An Aunt recently advised: “First you throw the husband out of bed, then every blanket, cool off and go back to sleep.”

But here on the farm, following these directions wouldn’t lower Farmer’s temperature, or mine.

Besides, this means more uninterrupted reading time.

During the past few sizzling nights I’ve burned through Alanna Mitchell’s Sea Sick – The Global Ocean in Crisis. It’s a heavy club sandwich of global scientific research from her travels around the planet cataloguing Ocean vital signs.

As a child living in Saskatchewan’s Souris Valley, I examined fossils often, understanding that where I lived was once sea. Those artifacts along with arrowheads and stone tools from summer fallowed fields, reminded me that the world changes.

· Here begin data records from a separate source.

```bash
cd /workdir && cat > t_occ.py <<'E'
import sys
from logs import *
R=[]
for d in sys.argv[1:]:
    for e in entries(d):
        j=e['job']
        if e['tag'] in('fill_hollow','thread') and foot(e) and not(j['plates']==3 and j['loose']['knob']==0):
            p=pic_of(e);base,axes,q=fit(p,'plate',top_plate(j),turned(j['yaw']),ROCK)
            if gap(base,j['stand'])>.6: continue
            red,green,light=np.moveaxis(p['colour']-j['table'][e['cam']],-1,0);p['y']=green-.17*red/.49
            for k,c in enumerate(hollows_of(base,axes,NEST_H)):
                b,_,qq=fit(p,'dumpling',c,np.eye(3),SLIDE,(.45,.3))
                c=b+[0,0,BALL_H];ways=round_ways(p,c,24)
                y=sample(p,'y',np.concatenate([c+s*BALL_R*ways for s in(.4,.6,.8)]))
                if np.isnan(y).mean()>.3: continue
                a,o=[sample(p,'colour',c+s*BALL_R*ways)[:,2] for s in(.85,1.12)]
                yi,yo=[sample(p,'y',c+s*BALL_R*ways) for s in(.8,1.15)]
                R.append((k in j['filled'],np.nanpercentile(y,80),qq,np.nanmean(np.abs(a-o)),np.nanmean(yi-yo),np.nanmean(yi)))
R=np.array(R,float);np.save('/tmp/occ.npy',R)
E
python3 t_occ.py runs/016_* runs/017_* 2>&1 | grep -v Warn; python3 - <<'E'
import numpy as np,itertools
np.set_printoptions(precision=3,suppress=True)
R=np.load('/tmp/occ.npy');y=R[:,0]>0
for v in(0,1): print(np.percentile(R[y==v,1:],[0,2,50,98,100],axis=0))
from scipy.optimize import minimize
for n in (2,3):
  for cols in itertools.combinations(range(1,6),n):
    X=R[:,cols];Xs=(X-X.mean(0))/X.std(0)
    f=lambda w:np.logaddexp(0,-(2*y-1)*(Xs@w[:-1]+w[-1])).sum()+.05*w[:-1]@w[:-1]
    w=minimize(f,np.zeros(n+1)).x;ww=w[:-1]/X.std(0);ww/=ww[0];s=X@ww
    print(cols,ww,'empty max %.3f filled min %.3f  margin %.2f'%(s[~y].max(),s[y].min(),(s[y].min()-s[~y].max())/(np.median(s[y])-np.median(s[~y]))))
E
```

If I took my kids to those same fields now, we’d find a different world again.  Oil and gas developments there continue to alter the planet significantly. During the past forty some years Ocean has absorbed directly related C02 induced revolutions in function, temperature, salinity and ph.

Mitchell travels to the Great Barrier Reef, which is dying out at such a rate my grand-kids won’t likely see it alive. Above-mentioned changes are killing the complex web of life that makes this nursery of the planet a vanishing ecosystem of species that will not be feeding the world.great barrier reef]

Overfishing and pollution are also huge factors stemming from human “devolution” that have adversely affected coral reefs globally, meaning they face extinction long before scientists understand most of the life cycles within them.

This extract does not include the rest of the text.